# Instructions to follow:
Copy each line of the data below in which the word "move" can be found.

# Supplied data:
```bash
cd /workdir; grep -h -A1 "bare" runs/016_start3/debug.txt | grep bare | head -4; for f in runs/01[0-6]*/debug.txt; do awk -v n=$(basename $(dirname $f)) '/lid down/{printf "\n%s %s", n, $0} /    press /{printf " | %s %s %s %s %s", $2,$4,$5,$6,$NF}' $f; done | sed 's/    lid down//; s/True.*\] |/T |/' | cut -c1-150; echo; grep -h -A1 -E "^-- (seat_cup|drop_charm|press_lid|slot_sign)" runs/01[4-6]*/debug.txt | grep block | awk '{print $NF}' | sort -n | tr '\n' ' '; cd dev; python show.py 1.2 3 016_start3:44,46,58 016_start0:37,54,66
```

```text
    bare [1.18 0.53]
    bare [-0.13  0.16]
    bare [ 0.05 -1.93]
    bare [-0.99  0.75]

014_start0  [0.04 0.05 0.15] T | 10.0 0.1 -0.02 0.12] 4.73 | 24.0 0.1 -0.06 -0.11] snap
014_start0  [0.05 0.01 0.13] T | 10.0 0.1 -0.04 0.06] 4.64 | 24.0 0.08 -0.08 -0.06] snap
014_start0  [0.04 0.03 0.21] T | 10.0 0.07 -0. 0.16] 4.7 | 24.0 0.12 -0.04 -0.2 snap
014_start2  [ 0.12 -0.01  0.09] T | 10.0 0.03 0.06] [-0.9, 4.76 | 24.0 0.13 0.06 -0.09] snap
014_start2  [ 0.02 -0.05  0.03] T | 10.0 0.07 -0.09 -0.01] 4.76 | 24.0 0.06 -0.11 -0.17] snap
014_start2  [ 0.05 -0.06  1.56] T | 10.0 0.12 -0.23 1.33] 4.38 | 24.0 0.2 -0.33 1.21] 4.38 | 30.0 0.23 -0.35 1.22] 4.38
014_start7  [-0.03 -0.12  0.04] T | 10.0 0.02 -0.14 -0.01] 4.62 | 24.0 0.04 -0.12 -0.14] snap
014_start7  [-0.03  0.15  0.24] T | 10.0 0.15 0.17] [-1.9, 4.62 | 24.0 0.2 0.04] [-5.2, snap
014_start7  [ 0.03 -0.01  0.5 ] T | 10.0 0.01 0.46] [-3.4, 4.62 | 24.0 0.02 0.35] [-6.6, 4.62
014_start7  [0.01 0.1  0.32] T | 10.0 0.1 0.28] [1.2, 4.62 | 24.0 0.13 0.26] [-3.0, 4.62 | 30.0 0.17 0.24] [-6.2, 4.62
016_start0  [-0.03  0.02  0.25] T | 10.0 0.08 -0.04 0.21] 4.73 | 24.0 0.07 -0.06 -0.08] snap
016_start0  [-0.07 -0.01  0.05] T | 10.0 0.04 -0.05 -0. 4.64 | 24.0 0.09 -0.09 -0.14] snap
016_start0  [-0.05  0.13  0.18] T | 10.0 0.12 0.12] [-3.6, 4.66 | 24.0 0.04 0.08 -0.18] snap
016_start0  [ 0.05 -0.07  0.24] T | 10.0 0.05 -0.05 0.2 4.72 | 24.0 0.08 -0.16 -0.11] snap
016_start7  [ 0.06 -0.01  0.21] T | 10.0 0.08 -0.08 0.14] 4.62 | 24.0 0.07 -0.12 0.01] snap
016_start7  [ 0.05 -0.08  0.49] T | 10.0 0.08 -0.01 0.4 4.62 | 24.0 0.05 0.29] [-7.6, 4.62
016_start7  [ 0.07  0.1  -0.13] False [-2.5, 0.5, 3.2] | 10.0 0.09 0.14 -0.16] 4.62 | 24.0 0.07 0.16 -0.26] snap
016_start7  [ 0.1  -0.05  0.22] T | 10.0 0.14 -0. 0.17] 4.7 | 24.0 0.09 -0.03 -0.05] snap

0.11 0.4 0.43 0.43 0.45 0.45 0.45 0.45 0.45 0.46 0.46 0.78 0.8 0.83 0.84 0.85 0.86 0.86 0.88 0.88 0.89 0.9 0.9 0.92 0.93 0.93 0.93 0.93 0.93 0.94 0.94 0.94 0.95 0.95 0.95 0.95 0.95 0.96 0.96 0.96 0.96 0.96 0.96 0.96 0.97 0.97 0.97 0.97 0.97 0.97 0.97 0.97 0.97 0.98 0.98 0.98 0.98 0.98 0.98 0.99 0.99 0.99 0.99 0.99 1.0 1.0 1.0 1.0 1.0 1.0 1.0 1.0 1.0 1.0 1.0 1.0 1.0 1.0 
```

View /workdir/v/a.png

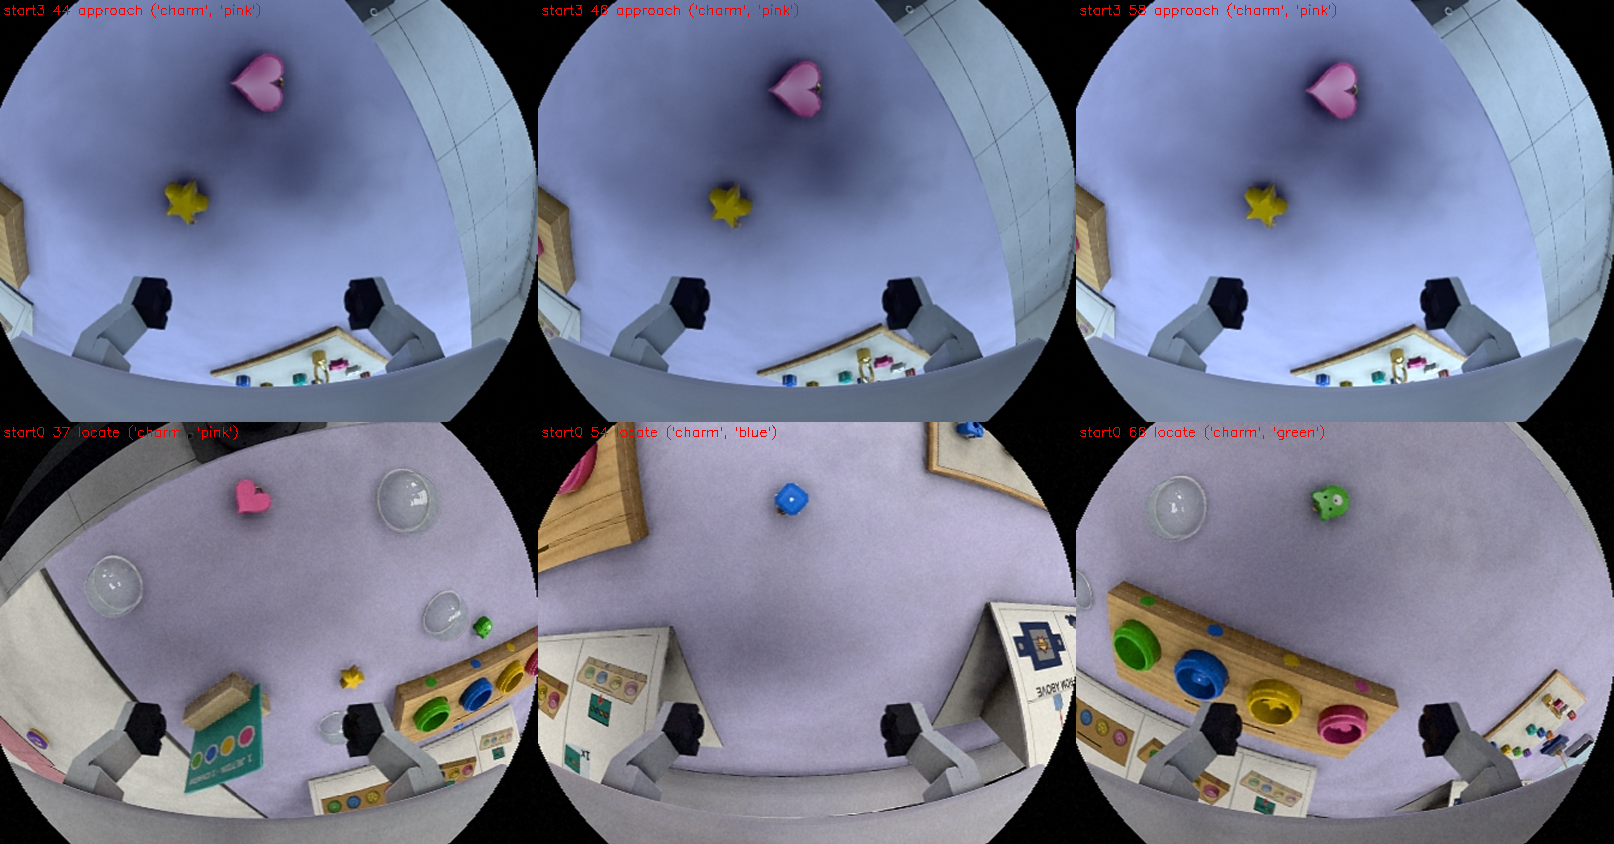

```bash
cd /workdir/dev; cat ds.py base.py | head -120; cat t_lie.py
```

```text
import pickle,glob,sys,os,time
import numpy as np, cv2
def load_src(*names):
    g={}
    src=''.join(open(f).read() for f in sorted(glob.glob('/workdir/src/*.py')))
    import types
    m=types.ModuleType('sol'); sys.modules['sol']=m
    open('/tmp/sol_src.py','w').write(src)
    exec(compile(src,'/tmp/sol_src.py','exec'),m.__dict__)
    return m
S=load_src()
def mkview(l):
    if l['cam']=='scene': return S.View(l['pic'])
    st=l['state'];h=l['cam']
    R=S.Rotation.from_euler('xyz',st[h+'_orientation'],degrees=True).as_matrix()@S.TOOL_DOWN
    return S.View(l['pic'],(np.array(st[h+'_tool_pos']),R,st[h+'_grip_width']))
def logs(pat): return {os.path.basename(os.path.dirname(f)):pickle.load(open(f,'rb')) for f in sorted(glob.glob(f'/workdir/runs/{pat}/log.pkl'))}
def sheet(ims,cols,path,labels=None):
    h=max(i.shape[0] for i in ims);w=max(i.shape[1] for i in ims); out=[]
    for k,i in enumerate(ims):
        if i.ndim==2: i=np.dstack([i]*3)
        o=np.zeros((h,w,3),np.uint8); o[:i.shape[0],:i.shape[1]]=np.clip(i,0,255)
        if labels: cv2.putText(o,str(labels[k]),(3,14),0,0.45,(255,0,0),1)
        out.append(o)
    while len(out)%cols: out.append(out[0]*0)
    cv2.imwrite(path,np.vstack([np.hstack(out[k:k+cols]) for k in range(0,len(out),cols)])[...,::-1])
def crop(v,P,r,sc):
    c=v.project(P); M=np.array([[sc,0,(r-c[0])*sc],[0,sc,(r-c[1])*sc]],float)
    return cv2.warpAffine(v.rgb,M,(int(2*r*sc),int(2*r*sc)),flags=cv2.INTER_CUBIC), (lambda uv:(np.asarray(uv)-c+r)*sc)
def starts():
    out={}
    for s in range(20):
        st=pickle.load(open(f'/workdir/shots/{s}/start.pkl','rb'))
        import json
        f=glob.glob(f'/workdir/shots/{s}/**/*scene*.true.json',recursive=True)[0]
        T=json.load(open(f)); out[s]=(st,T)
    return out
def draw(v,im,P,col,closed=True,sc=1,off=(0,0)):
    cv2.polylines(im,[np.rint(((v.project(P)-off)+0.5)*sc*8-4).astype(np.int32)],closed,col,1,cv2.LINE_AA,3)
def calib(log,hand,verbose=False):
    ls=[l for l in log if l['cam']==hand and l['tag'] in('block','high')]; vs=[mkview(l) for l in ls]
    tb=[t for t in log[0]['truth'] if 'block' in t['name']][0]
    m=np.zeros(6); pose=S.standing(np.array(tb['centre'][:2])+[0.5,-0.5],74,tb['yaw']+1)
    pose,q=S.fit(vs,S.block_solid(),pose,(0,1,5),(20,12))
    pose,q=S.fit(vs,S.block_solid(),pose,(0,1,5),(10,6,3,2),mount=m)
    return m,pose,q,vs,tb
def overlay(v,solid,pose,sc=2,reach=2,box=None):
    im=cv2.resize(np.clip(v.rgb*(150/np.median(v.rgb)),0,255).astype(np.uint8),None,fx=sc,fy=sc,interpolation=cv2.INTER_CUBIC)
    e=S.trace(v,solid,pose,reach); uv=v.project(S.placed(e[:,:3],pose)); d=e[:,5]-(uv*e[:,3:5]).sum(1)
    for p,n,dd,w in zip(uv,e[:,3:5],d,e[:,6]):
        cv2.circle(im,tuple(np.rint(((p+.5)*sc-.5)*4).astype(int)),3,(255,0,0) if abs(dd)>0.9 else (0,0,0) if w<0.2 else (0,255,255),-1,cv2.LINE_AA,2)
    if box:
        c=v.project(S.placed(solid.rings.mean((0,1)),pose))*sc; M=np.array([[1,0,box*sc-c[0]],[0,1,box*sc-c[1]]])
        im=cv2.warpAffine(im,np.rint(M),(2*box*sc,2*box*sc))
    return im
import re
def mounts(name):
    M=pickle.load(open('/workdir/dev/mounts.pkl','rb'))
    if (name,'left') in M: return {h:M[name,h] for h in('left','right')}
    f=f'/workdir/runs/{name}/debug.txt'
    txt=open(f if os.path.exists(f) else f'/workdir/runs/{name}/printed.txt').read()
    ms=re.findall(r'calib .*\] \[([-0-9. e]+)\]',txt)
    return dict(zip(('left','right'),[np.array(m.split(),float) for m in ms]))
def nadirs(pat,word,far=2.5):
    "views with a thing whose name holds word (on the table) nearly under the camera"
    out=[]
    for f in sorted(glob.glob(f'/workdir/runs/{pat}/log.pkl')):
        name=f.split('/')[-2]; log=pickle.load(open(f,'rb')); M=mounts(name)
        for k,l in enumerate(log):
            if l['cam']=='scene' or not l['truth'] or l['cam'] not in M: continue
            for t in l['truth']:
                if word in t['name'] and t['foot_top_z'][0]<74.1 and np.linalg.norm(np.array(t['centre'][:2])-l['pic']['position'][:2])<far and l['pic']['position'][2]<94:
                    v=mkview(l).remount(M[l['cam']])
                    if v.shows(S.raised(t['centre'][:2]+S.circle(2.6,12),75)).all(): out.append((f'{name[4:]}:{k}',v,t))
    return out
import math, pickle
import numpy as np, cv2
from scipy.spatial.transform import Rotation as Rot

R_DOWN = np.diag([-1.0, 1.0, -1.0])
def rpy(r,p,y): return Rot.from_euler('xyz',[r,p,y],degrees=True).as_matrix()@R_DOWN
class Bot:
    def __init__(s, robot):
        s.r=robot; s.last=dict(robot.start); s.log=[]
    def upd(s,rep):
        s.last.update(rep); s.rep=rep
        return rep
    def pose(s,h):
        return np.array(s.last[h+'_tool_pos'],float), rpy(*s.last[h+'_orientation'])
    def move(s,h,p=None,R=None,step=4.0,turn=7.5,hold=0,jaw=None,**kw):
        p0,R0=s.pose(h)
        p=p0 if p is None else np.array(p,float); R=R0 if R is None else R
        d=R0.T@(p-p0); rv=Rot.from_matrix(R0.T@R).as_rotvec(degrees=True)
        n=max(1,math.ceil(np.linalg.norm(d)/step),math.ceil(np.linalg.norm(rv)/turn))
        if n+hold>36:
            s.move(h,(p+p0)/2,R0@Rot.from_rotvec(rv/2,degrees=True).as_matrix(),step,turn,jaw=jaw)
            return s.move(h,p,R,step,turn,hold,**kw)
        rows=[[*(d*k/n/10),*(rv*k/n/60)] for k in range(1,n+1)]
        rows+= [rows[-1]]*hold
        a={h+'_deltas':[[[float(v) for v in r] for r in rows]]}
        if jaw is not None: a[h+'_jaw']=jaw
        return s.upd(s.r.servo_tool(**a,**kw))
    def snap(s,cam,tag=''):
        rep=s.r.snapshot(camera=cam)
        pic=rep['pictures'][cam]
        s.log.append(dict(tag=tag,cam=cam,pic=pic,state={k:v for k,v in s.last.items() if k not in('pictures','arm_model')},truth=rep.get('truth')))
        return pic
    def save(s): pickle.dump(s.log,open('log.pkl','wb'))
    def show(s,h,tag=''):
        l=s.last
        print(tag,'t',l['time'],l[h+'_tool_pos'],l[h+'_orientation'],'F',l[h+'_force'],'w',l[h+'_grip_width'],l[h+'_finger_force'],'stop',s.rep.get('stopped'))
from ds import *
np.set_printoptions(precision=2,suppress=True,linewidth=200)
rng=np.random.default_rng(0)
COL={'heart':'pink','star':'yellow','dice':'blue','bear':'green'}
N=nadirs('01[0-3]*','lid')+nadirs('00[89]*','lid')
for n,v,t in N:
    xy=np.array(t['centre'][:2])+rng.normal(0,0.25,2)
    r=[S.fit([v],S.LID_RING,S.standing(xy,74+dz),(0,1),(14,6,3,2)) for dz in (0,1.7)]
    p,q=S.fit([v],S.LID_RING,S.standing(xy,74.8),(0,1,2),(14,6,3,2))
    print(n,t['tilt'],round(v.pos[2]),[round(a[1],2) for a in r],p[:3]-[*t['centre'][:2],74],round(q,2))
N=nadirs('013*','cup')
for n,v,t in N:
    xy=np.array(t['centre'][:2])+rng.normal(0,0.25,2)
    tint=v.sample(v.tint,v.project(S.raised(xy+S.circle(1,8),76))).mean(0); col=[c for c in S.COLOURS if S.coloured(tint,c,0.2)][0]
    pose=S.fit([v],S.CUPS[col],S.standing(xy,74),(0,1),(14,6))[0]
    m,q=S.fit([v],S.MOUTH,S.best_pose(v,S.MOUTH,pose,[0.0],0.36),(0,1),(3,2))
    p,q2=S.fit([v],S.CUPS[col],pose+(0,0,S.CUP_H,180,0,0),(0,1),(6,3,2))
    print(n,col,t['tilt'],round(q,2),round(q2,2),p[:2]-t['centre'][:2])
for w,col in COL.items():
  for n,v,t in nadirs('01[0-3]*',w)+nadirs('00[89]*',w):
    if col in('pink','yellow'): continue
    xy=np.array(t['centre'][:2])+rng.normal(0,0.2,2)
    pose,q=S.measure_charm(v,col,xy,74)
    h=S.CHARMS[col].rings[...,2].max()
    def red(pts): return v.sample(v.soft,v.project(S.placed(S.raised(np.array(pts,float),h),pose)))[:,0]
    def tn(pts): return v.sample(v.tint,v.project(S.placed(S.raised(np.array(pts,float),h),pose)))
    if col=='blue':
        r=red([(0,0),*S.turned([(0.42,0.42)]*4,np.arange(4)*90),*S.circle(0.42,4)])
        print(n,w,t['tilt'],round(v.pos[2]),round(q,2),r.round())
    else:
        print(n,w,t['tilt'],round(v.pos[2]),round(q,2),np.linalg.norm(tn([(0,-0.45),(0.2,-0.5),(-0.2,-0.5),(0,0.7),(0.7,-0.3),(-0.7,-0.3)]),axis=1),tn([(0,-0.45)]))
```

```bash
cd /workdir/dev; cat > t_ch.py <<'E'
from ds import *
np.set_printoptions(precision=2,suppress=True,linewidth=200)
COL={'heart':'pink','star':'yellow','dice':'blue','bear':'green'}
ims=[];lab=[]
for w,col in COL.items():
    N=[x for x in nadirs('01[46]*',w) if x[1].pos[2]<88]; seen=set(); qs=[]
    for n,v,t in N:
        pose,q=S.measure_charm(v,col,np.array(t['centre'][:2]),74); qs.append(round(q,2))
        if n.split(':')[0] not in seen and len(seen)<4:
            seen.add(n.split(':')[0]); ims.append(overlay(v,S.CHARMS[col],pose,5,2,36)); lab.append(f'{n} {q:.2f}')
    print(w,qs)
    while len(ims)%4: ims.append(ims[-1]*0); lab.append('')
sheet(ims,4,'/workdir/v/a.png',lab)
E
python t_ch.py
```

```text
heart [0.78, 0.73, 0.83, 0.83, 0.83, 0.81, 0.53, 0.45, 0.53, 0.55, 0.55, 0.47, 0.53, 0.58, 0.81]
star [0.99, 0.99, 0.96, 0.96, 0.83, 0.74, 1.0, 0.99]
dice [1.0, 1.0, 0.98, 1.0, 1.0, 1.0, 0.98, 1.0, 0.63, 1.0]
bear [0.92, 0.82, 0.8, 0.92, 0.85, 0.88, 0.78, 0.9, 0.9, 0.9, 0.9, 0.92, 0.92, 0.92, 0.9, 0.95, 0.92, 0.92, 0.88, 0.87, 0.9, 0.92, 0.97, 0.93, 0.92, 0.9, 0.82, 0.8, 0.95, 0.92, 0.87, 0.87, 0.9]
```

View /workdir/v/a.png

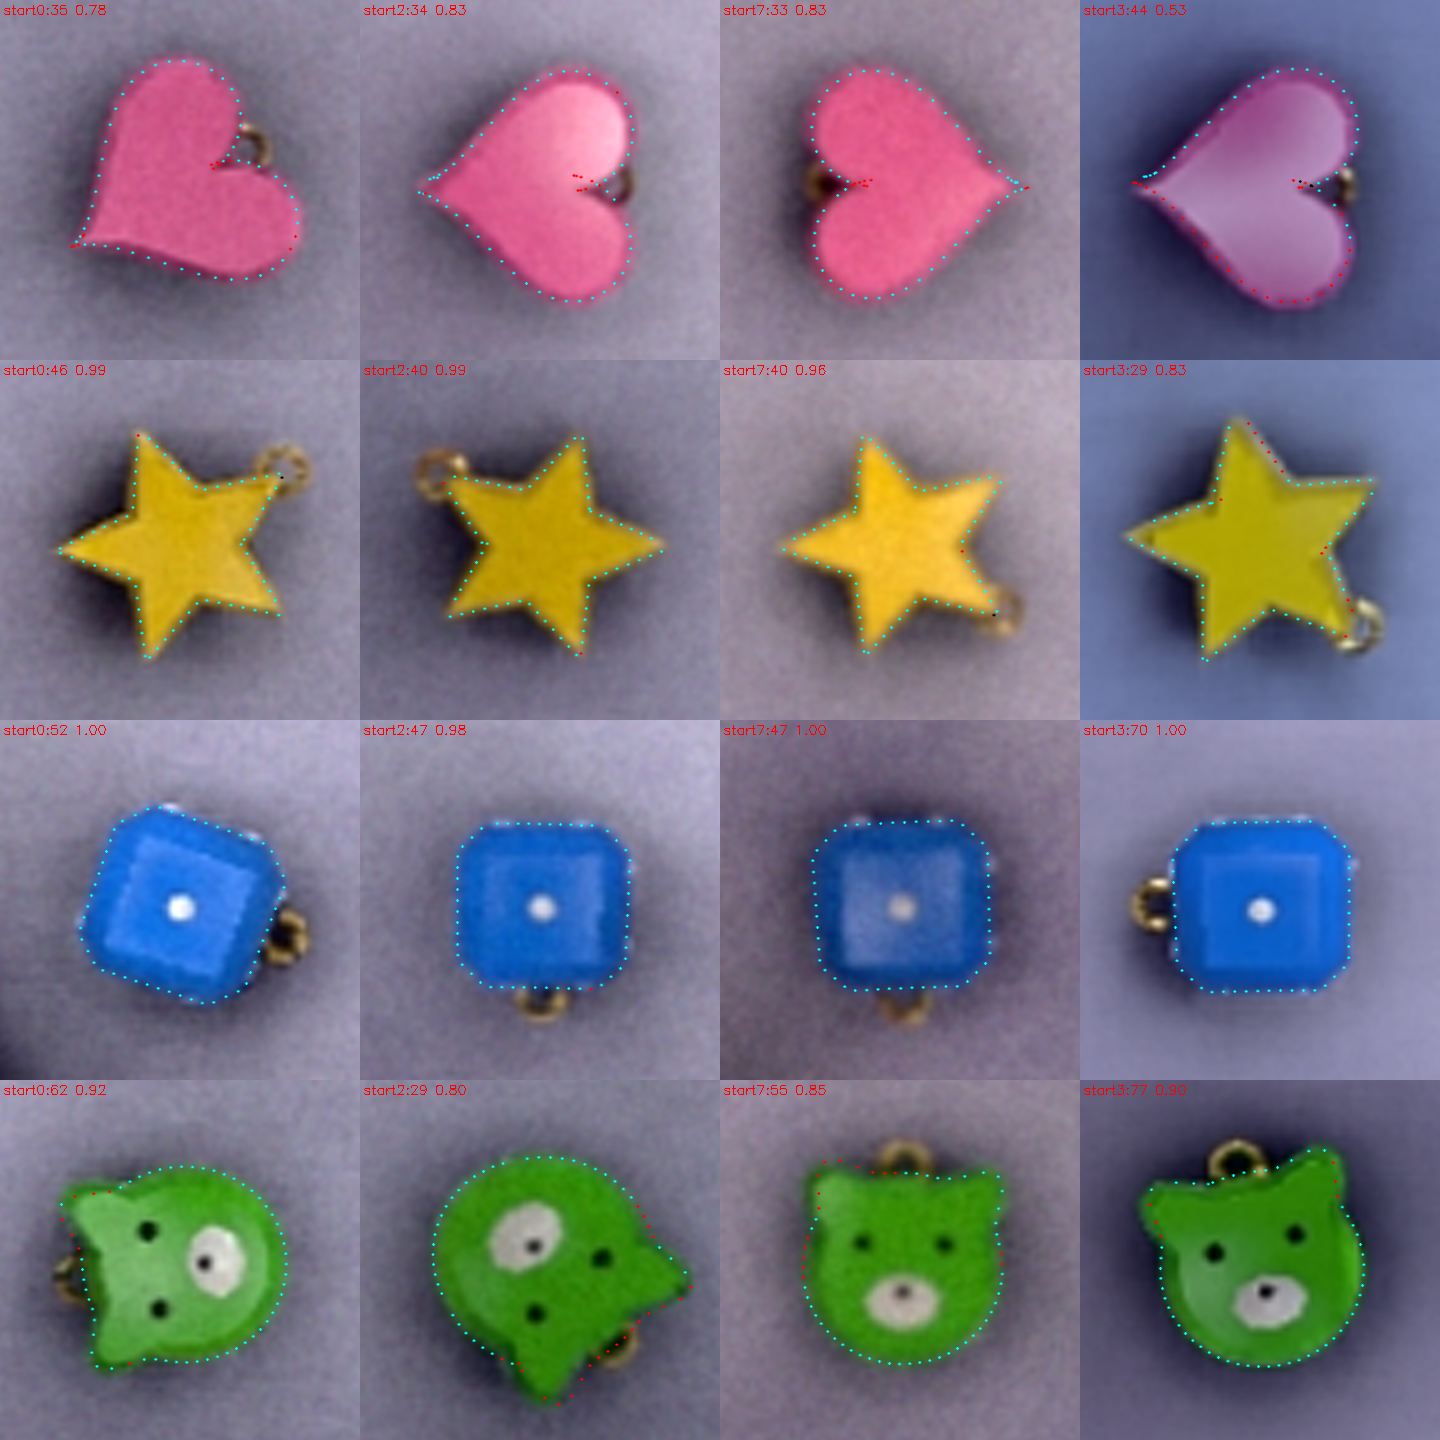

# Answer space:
    def move(s,h,p=None,R=None,step=4.0,turn=7.5,hold=0,jaw=None,**kw):
            s.move(h,(p+p0)/2,R0@Rot.from_rotvec(rv/2,degrees=True).as_matrix(),step,turn,jaw=jaw)
            return s.move(h,p,R,step,turn,hold,**kw)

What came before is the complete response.